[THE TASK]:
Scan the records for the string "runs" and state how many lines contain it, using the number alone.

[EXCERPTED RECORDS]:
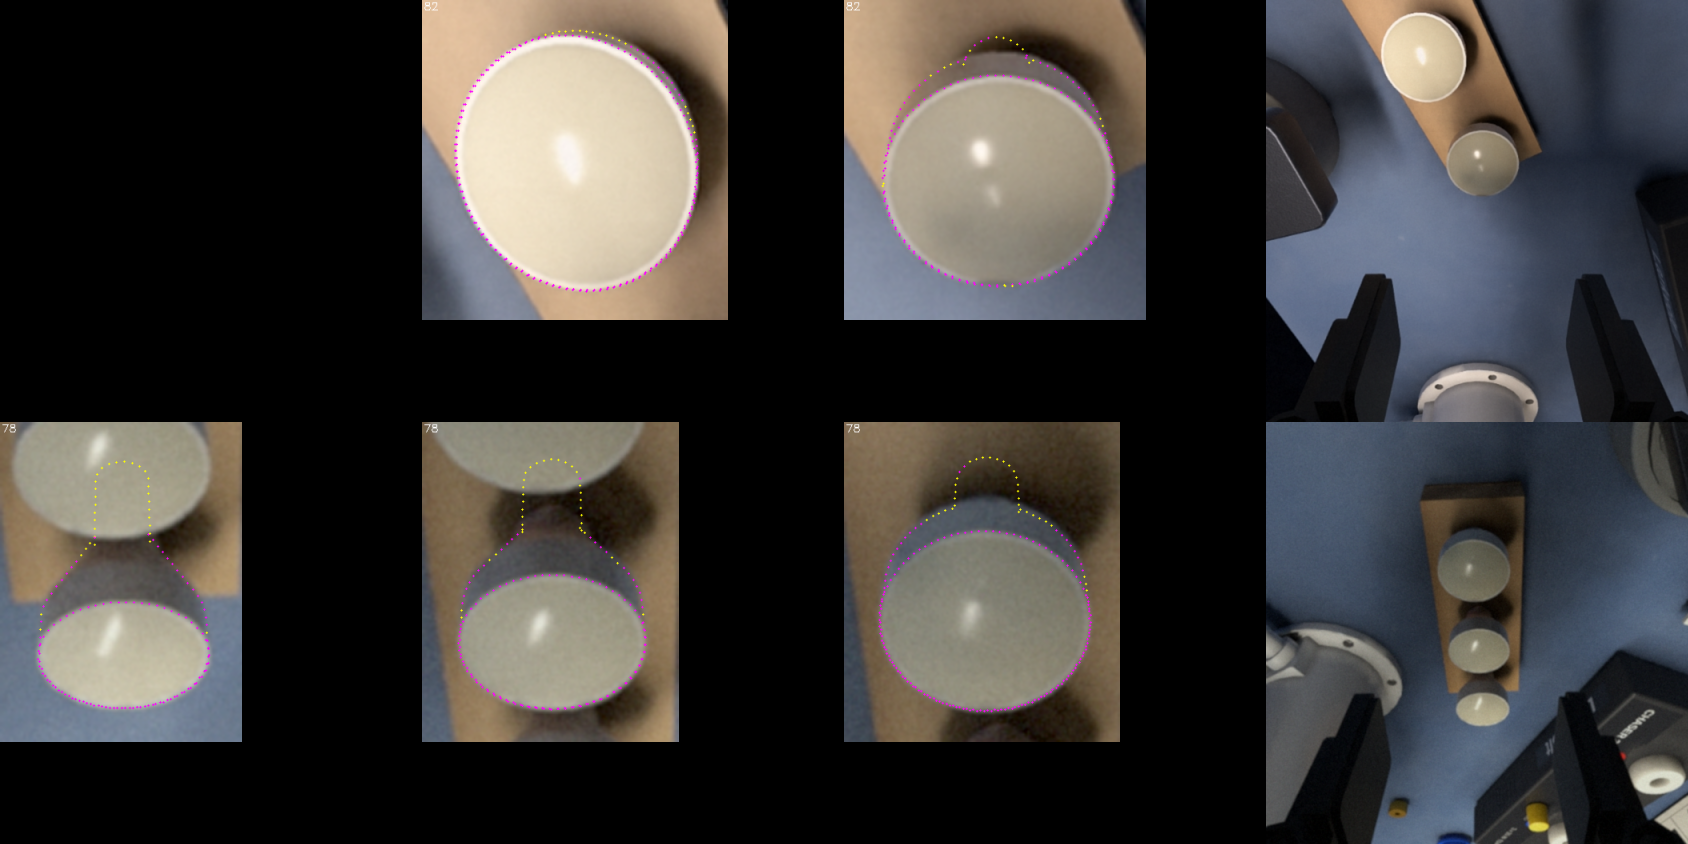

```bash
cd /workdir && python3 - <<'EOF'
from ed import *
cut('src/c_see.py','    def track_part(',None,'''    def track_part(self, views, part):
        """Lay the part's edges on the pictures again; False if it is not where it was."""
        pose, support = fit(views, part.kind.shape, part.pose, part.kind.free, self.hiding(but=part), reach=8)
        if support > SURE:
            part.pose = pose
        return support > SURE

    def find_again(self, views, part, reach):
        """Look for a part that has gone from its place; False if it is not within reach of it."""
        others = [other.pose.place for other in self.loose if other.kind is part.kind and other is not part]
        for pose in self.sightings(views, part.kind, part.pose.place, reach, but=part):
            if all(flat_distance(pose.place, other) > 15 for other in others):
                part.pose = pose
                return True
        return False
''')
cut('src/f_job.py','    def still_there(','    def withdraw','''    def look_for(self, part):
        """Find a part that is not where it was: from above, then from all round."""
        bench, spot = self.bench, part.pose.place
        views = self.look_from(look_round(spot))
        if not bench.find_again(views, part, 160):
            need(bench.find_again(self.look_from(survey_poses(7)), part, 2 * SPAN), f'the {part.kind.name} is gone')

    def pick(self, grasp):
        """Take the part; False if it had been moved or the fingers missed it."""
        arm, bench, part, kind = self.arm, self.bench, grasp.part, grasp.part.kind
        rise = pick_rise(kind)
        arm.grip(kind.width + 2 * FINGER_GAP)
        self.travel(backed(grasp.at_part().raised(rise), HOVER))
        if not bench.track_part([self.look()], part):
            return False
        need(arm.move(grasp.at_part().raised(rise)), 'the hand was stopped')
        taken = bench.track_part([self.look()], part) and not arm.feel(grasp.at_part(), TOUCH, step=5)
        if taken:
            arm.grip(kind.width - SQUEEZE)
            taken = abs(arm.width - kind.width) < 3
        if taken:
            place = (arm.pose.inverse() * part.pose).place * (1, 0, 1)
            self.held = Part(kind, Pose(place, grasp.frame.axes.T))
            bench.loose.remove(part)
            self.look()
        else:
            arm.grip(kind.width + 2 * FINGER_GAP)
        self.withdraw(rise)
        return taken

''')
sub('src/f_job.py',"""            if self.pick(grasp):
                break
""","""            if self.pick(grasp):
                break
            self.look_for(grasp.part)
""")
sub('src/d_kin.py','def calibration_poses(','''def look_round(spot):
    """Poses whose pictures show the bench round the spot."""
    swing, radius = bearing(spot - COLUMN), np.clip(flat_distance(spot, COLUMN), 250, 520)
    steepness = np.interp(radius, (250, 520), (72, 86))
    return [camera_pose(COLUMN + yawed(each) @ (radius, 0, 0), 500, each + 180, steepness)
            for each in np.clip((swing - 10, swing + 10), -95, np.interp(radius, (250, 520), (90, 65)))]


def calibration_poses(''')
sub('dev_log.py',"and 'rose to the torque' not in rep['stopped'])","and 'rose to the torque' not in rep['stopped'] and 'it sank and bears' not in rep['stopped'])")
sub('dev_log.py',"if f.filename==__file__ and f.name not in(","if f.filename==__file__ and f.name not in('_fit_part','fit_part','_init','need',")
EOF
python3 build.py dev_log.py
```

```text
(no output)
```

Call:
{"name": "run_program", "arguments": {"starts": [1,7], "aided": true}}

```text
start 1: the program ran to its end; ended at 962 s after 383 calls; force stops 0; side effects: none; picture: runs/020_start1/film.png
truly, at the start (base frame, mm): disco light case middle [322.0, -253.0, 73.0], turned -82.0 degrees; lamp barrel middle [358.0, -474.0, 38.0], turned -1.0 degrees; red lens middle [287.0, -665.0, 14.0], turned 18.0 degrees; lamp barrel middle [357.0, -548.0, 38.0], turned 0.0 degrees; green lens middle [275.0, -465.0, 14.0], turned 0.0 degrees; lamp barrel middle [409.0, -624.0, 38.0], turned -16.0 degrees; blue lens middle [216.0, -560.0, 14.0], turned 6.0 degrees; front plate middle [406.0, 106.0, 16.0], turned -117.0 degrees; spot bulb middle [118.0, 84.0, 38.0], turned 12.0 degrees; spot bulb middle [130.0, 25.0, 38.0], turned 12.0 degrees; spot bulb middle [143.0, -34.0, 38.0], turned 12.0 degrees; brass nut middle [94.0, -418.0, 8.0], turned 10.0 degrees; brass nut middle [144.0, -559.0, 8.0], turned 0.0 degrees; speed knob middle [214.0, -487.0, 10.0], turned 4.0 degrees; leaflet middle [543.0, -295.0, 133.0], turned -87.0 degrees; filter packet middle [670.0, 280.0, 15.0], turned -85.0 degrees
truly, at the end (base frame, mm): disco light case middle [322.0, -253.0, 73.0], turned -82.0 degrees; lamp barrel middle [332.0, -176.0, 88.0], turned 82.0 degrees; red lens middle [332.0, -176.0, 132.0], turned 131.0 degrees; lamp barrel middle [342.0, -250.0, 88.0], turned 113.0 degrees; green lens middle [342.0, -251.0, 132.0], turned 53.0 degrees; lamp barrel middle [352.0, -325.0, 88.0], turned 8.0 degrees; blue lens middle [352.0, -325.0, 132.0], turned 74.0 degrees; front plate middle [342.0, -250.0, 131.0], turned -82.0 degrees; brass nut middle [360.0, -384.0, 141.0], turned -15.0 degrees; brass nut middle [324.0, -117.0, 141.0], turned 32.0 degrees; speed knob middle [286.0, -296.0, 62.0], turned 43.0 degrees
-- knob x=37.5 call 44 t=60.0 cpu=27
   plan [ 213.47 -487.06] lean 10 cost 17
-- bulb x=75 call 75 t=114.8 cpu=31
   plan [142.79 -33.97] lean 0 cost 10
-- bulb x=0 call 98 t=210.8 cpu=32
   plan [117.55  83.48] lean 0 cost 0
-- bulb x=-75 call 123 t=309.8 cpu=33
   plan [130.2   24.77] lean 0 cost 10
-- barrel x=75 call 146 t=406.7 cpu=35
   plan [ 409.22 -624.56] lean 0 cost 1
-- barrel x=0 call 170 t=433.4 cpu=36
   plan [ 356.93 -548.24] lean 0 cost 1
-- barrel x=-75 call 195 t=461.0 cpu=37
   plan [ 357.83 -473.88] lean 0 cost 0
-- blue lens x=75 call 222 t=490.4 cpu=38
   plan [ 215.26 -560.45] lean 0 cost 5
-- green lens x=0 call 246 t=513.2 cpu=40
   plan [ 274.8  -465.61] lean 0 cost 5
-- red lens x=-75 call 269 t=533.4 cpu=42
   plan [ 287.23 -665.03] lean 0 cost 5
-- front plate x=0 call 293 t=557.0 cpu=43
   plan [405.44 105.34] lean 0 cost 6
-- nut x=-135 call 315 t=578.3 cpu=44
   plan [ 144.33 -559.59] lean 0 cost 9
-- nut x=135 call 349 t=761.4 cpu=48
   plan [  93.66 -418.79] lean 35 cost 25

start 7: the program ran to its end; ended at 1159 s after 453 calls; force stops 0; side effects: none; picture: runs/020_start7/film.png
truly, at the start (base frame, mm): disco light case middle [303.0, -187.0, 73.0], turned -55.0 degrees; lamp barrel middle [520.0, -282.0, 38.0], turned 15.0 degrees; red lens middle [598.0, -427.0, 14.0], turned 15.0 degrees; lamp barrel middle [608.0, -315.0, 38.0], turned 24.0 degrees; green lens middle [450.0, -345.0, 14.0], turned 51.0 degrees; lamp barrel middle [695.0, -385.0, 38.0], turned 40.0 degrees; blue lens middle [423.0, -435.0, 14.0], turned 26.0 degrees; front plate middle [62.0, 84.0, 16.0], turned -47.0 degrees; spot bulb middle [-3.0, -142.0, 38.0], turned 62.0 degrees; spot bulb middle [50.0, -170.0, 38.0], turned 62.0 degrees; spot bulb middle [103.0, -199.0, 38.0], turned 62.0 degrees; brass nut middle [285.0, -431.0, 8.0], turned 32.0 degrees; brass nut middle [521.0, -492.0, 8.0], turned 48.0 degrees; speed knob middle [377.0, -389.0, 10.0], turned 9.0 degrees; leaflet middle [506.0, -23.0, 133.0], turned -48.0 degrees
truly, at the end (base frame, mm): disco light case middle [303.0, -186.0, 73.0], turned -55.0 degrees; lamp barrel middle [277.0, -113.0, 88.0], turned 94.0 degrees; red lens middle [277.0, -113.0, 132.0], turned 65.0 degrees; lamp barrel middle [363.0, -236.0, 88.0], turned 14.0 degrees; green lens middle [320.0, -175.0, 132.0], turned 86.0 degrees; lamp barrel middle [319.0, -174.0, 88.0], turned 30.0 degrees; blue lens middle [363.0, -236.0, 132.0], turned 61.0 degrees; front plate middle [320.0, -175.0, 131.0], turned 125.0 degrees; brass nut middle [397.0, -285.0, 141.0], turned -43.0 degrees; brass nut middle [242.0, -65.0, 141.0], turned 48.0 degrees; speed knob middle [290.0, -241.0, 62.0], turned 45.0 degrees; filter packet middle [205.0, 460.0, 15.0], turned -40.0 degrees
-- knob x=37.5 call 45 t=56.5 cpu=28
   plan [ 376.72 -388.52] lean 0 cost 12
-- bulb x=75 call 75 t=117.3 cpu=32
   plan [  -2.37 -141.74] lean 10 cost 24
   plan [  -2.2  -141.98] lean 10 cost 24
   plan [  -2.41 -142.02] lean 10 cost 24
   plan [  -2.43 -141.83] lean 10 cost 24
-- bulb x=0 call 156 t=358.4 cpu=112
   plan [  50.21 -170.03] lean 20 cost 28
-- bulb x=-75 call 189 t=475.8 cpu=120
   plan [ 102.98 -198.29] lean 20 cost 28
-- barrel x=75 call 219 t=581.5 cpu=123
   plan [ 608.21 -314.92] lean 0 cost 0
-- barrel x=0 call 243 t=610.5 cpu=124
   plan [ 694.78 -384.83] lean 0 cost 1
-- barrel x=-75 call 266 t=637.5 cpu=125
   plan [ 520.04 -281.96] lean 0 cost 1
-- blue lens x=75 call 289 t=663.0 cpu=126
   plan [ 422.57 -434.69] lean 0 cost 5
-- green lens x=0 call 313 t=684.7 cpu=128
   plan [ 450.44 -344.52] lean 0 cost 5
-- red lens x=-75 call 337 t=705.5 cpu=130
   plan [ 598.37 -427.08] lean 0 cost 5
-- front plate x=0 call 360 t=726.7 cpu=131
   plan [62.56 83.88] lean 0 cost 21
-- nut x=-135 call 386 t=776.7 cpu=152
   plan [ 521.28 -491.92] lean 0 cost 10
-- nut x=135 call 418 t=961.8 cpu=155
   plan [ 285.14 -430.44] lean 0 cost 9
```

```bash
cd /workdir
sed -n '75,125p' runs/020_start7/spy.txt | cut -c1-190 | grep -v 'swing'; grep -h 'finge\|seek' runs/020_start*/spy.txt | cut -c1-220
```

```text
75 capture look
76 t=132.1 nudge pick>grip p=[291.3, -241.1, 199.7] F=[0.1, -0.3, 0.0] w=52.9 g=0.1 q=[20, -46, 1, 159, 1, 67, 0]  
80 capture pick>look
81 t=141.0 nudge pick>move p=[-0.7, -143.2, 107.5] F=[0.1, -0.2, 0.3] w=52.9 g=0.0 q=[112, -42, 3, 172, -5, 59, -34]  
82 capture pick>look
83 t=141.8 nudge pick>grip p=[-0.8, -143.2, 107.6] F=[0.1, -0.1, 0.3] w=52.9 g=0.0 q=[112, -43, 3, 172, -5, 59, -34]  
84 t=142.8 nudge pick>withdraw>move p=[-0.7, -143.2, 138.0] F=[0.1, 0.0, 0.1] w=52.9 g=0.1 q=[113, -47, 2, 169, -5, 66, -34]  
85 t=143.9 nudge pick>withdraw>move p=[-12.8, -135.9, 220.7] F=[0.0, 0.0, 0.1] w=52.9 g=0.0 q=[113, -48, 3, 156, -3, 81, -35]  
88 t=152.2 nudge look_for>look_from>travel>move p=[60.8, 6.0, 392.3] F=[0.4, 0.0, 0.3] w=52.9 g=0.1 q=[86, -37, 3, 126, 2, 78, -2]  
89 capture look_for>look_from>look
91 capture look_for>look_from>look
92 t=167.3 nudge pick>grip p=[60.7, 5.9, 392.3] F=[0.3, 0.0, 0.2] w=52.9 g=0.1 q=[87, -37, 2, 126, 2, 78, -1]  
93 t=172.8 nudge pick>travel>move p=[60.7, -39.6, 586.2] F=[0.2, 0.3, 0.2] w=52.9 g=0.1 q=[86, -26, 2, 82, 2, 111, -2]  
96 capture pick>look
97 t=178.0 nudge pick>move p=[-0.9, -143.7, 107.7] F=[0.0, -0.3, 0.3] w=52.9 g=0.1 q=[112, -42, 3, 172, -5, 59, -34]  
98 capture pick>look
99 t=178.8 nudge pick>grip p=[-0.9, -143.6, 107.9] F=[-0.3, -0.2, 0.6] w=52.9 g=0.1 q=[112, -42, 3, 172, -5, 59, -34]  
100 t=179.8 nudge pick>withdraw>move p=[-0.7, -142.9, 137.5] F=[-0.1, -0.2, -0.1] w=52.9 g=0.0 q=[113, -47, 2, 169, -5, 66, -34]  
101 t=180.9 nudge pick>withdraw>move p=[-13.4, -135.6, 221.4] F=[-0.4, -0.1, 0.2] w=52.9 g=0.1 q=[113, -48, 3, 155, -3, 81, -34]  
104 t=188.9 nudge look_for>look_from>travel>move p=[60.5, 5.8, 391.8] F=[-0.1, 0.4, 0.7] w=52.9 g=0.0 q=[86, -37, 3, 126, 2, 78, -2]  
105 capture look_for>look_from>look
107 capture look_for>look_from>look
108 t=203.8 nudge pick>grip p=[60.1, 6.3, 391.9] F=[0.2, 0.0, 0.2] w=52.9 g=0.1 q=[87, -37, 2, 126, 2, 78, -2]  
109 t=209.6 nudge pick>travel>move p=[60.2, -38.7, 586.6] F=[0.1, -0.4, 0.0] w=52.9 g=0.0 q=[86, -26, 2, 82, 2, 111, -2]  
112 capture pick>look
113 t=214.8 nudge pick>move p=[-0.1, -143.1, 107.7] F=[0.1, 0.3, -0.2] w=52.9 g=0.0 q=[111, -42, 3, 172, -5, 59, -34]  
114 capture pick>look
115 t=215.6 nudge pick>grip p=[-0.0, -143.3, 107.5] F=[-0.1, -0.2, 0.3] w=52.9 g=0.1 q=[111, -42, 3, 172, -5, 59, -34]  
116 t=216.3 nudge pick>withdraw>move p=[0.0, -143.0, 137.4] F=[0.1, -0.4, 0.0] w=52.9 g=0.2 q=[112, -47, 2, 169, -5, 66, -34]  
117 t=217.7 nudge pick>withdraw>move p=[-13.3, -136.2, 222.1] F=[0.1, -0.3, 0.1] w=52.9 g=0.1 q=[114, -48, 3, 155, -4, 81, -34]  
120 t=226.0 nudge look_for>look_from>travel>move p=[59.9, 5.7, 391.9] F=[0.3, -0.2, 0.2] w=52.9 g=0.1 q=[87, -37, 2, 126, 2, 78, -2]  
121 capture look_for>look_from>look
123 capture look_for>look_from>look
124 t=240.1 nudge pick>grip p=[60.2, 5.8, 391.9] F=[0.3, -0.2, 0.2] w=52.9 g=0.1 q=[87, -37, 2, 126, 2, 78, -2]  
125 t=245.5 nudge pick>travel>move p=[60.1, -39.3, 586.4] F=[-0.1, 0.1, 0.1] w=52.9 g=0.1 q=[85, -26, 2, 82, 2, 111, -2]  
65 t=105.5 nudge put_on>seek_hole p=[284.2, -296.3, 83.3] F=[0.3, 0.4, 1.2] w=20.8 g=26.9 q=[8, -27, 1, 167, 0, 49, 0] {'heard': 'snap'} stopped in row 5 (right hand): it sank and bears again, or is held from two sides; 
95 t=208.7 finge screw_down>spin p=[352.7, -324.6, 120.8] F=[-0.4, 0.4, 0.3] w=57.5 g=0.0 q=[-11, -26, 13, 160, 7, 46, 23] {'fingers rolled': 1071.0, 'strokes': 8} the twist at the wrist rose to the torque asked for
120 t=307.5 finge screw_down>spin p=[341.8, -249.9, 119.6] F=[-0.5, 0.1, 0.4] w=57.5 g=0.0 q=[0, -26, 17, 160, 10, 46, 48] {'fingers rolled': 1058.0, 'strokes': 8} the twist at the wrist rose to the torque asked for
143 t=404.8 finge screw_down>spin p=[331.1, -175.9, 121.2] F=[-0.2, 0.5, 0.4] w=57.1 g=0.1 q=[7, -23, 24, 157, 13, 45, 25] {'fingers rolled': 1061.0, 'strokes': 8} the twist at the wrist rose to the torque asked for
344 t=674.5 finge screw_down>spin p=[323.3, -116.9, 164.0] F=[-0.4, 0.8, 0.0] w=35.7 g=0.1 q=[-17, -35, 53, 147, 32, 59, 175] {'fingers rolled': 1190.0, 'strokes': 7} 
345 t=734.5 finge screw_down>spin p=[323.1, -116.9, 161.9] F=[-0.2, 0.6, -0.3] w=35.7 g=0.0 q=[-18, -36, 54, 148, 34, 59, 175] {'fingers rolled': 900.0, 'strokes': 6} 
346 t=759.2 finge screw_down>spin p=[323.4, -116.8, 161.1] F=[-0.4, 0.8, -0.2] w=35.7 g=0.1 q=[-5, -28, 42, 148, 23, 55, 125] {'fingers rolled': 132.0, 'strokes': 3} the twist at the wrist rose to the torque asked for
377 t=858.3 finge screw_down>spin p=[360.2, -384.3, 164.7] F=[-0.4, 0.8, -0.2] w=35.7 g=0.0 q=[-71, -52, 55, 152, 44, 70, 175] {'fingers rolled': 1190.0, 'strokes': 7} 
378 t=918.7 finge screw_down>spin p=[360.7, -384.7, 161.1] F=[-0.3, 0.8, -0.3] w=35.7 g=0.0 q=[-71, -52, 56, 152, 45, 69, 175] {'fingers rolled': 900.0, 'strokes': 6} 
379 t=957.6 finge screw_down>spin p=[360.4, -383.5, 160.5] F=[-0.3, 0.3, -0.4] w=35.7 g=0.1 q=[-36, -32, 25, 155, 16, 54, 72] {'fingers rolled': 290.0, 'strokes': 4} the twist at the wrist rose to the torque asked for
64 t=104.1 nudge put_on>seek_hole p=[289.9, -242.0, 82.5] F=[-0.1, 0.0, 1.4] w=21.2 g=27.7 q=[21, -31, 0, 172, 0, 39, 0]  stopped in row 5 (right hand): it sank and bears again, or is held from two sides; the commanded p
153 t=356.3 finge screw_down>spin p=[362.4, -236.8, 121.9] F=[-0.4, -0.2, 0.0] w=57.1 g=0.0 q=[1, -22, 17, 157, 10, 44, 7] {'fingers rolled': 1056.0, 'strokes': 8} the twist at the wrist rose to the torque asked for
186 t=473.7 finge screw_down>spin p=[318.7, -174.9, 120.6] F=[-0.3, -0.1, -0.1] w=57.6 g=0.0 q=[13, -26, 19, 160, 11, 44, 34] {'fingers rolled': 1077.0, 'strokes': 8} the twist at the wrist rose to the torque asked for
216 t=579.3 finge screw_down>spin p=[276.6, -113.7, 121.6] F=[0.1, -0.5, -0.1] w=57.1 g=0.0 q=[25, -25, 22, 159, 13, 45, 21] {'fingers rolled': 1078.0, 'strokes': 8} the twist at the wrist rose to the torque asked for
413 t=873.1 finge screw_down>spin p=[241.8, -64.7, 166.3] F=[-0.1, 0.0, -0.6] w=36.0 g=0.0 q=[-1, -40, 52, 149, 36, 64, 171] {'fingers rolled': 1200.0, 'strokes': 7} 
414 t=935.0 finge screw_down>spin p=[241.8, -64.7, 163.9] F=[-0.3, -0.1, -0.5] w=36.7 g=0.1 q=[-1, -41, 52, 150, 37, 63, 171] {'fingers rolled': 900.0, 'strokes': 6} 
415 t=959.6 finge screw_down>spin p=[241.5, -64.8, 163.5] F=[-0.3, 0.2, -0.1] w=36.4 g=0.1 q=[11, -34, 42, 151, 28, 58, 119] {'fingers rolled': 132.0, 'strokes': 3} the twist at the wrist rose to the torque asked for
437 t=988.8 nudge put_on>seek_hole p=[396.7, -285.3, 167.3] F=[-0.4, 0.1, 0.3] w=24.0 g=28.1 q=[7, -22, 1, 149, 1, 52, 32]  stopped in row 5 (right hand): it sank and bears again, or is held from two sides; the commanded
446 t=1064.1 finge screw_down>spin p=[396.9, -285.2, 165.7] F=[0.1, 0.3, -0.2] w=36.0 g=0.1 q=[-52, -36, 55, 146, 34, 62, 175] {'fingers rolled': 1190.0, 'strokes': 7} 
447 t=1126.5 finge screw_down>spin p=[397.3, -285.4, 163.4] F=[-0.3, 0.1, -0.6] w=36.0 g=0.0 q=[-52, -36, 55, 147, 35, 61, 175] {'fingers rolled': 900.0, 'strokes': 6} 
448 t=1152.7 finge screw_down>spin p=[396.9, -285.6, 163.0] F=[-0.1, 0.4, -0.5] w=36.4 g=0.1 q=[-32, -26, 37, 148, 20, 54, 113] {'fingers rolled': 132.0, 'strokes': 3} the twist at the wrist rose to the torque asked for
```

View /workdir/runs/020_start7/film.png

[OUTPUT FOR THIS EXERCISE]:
4